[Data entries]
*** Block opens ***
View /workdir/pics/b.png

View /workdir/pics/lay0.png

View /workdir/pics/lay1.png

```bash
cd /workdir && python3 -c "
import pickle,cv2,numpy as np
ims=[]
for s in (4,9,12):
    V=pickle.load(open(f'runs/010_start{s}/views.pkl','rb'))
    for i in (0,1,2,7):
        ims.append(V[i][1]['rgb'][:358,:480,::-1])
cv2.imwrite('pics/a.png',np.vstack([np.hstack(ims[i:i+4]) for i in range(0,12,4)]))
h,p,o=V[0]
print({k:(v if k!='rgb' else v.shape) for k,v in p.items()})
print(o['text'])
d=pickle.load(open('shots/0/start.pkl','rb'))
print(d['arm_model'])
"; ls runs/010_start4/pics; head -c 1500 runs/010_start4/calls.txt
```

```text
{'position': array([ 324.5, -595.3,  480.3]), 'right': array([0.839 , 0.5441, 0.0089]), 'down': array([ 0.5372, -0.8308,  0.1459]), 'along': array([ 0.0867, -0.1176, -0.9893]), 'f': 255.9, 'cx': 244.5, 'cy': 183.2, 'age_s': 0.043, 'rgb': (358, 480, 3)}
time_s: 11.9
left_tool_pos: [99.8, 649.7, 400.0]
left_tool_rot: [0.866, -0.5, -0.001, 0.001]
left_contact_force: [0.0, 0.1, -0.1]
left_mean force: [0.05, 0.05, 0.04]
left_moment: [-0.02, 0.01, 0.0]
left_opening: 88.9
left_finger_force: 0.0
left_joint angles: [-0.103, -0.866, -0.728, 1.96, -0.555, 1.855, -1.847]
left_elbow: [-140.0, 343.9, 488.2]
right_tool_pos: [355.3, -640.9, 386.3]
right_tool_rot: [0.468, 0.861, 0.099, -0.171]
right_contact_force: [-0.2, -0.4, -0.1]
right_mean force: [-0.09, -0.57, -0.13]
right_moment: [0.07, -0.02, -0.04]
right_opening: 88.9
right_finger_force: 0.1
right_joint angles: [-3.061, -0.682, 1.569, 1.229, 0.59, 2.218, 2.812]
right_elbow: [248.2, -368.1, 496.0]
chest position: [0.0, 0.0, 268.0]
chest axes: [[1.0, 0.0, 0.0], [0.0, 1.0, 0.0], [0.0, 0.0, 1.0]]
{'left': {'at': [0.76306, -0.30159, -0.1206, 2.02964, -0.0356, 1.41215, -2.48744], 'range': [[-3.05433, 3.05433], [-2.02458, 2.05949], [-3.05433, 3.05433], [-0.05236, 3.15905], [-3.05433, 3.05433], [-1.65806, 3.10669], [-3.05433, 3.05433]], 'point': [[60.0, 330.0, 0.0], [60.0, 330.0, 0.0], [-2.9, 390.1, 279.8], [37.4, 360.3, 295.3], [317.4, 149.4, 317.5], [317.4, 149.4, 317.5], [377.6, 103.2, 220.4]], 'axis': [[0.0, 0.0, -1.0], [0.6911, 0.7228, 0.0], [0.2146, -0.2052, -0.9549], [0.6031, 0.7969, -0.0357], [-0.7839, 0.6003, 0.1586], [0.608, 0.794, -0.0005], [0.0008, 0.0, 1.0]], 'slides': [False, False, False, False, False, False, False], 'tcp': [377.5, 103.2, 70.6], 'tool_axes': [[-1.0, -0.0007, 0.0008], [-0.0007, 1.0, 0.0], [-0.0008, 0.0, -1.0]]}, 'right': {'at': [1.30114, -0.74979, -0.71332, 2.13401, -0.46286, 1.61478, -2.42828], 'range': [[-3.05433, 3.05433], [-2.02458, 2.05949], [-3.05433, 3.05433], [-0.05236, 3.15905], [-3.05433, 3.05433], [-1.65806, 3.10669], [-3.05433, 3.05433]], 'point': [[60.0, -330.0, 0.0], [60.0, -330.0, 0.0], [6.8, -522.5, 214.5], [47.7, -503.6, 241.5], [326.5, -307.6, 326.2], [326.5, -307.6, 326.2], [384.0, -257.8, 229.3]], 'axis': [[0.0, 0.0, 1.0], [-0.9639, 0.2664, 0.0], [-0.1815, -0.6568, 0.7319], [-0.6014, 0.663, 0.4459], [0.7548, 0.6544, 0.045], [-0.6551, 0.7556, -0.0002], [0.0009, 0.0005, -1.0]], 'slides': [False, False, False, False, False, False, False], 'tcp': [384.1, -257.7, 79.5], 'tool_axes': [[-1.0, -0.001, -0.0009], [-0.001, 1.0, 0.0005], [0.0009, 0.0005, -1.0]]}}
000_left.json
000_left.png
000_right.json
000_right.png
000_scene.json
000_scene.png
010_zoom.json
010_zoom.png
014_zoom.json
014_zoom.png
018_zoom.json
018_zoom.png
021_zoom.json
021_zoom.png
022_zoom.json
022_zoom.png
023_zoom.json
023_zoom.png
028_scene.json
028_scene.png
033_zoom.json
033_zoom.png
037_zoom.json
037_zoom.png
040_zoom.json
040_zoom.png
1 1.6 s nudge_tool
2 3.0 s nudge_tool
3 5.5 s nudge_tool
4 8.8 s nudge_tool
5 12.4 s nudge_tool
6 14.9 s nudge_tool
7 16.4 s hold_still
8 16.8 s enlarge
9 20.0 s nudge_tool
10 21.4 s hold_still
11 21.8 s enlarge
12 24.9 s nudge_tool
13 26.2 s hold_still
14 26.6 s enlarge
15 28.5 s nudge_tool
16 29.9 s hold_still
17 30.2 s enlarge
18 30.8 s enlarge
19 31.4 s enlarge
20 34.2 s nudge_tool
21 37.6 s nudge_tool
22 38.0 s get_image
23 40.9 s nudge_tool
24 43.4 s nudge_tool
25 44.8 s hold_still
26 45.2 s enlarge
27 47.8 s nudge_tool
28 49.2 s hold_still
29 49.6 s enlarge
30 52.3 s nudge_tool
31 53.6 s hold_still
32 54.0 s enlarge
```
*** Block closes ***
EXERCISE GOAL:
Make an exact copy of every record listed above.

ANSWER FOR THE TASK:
View /workdir/pics/b.png

View /workdir/pics/lay0.png

View /workdir/pics/lay1.png

```bash
cd /workdir && python3 -c "
import pickle,cv2,numpy as np
ims=[]
for s in (4,9,12):
    V=pickle.load(open(f'runs/010_start{s}/views.pkl','rb'))
    for i in (0,1,2,7):
        ims.append(V[i][1]['rgb'][:358,:480,::-1])
cv2.imwrite('pics/a.png',np.vstack([np.hstack(ims[i:i+4]) for i in range(0,12,4)]))
h,p,o=V[0]
print({k:(v if k!='rgb' else v.shape) for k,v in p.items()})
print(o['text'])
d=pickle.load(open('shots/0/start.pkl','rb'))
print(d['arm_model'])
"; ls runs/010_start4/pics; head -c 1500 runs/010_start4/calls.txt
```

```text
{'position': array([ 324.5, -595.3,  480.3]), 'right': array([0.839 , 0.5441, 0.0089]), 'down': array([ 0.5372, -0.8308,  0.1459]), 'along': array([ 0.0867, -0.1176, -0.9893]), 'f': 255.9, 'cx': 244.5, 'cy': 183.2, 'age_s': 0.043, 'rgb': (358, 480, 3)}
time_s: 11.9
left_tool_pos: [99.8, 649.7, 400.0]
left_tool_rot: [0.866, -0.5, -0.001, 0.001]
left_contact_force: [0.0, 0.1, -0.1]
left_mean force: [0.05, 0.05, 0.04]
left_moment: [-0.02, 0.01, 0.0]
left_opening: 88.9
left_finger_force: 0.0
left_joint angles: [-0.103, -0.866, -0.728, 1.96, -0.555, 1.855, -1.847]
left_elbow: [-140.0, 343.9, 488.2]
right_tool_pos: [355.3, -640.9, 386.3]
right_tool_rot: [0.468, 0.861, 0.099, -0.171]
right_contact_force: [-0.2, -0.4, -0.1]
right_mean force: [-0.09, -0.57, -0.13]
right_moment: [0.07, -0.02, -0.04]
right_opening: 88.9
right_finger_force: 0.1
right_joint angles: [-3.061, -0.682, 1.569, 1.229, 0.59, 2.218, 2.812]
right_elbow: [248.2, -368.1, 496.0]
chest position: [0.0, 0.0, 268.0]
chest axes: [[1.0, 0.0, 0.0], [0.0, 1.0, 0.0], [0.0, 0.0, 1.0]]
{'left': {'at': [0.76306, -0.30159, -0.1206, 2.02964, -0.0356, 1.41215, -2.48744], 'range': [[-3.05433, 3.05433], [-2.02458, 2.05949], [-3.05433, 3.05433], [-0.05236, 3.15905], [-3.05433, 3.05433], [-1.65806, 3.10669], [-3.05433, 3.05433]], 'point': [[60.0, 330.0, 0.0], [60.0, 330.0, 0.0], [-2.9, 390.1, 279.8], [37.4, 360.3, 295.3], [317.4, 149.4, 317.5], [317.4, 149.4, 317.5], [377.6, 103.2, 220.4]], 'axis': [[0.0, 0.0, -1.0], [0.6911, 0.7228, 0.0], [0.2146, -0.2052, -0.9549], [0.6031, 0.7969, -0.0357], [-0.7839, 0.6003, 0.1586], [0.608, 0.794, -0.0005], [0.0008, 0.0, 1.0]], 'slides': [False, False, False, False, False, False, False], 'tcp': [377.5, 103.2, 70.6], 'tool_axes': [[-1.0, -0.0007, 0.0008], [-0.0007, 1.0, 0.0], [-0.0008, 0.0, -1.0]]}, 'right': {'at': [1.30114, -0.74979, -0.71332, 2.13401, -0.46286, 1.61478, -2.42828], 'range': [[-3.05433, 3.05433], [-2.02458, 2.05949], [-3.05433, 3.05433], [-0.05236, 3.15905], [-3.05433, 3.05433], [-1.65806, 3.10669], [-3.05433, 3.05433]], 'point': [[60.0, -330.0, 0.0], [60.0, -330.0, 0.0], [6.8, -522.5, 214.5], [47.7, -503.6, 241.5], [326.5, -307.6, 326.2], [326.5, -307.6, 326.2], [384.0, -257.8, 229.3]], 'axis': [[0.0, 0.0, 1.0], [-0.9639, 0.2664, 0.0], [-0.1815, -0.6568, 0.7319], [-0.6014, 0.663, 0.4459], [0.7548, 0.6544, 0.045], [-0.6551, 0.7556, -0.0002], [0.0009, 0.0005, -1.0]], 'slides': [False, False, False, False, False, False, False], 'tcp': [384.1, -257.7, 79.5], 'tool_axes': [[-1.0, -0.001, -0.0009], [-0.001, 1.0, 0.0005], [0.0009, 0.0005, -1.0]]}}
000_left.json
000_left.png
000_right.json
000_right.png
000_scene.json
000_scene.png
010_zoom.json
010_zoom.png
014_zoom.json
014_zoom.png
018_zoom.json
018_zoom.png
021_zoom.json
021_zoom.png
022_zoom.json
022_zoom.png
023_zoom.json
023_zoom.png
028_scene.json
028_scene.png
033_zoom.json
033_zoom.png
037_zoom.json
037_zoom.png
040_zoom.json
040_zoom.png
1 1.6 s nudge_tool
2 3.0 s nudge_tool
3 5.5 s nudge_tool
4 8.8 s nudge_tool
5 12.4 s nudge_tool
6 14.9 s nudge_tool
7 16.4 s hold_still
8 16.8 s enlarge
9 20.0 s nudge_tool
10 21.4 s hold_still
11 21.8 s enlarge
12 24.9 s nudge_tool
13 26.2 s hold_still
14 26.6 s enlarge
15 28.5 s nudge_tool
16 29.9 s hold_still
17 30.2 s enlarge
18 30.8 s enlarge
19 31.4 s enlarge
20 34.2 s nudge_tool
21 37.6 s nudge_tool
22 38.0 s get_image
23 40.9 s nudge_tool
24 43.4 s nudge_tool
25 44.8 s hold_still
26 45.2 s enlarge
27 47.8 s nudge_tool
28 49.2 s hold_still
29 49.6 s enlarge
30 52.3 s nudge_tool
31 53.6 s hold_still
32 54.0 s enlarge
```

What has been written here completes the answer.